25/04/2024                                                                            
                                    
                                                                            
                                            Being with my deepest feelings requires courage. 
When I am brave enough to face the emotions I hold inside, especially the hard, ugly ones, the ones I don’t want to look at, I reclaim myself and my right to be here now. 
The more I unearth the parts of the full range of my experience and connect those inner dots, the more I validate and honor every particle of myself. 
The more of me I feel, the more of me I heal. The more I open to bliss and pleasure.
To hold myself authentically is the purest form of intimacy - the highest reclamation of worth and a radical act of love. 
As my eyes clear from the tears and my shoulders unwind tension, my hips deactivate their contractions until I shake out my anger, until the cruelty blasts out of me. 
Eventually things come back into balance, percolating trust once again. 
It is a choice to follow a cycle through to completion.

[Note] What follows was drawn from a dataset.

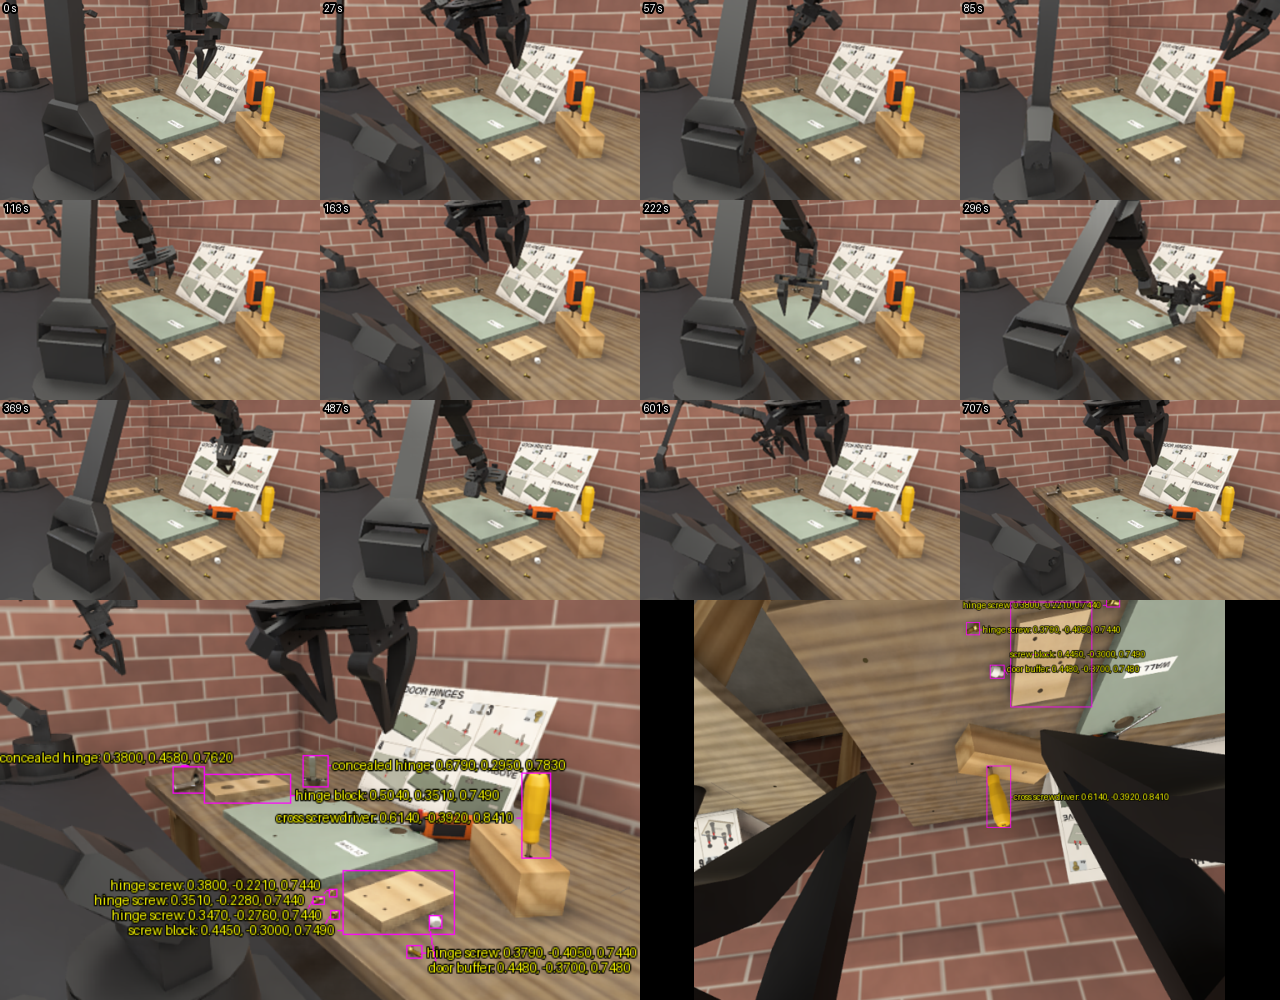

There are many, the process unending. And often it is not easy.
It is not always possible and I am not always willing.
To face the fiery dragons, is to lean into distrust and despair, to understand why they are there. It is also to re-discover self honor and sincerity, kindness and courage. 
To swim within the cold waves of fear, is to discover hidden desperation and self-hatred, pounding the gut, struggling to be seen, contracting, and crumbling ideas until they start releasing.
Yet on the other side of intensity, there is nothing like it to feel the calm knowing within and to have the ability to generate boundaries.
To deepen with your beloved self, requires effort and patience and the utmost of courage and resilience. Only then can a true ‘other’ be revealed. 
For how can one possibly hope to be fully held and understood by another, to deepen in any form of intimacy, without  first doing so with themselves?
Reclaiming my self deceptions, results in feeling, in feeling entrenched experience and the emotions that come with it until finally I am ready to move forward into fresh portals of new understanding. 
It is not easy to reclaim myself and my right to be fully here, especially since my pattern has been to accept the blame and all the shame that comes with it. It is not easy, with my many years, many injuries and many failures, to turn things around. But walk forward I do, for this is my decision to keep moving through into my truth, as long and as much as I have left in me. 
Being with the inside. The truth, however long it takes to find me, is what I request of myself and offer those who choose this path alongside me. It is also what I ask for in return.
Imagine what a world we could have if we each strive with such intention.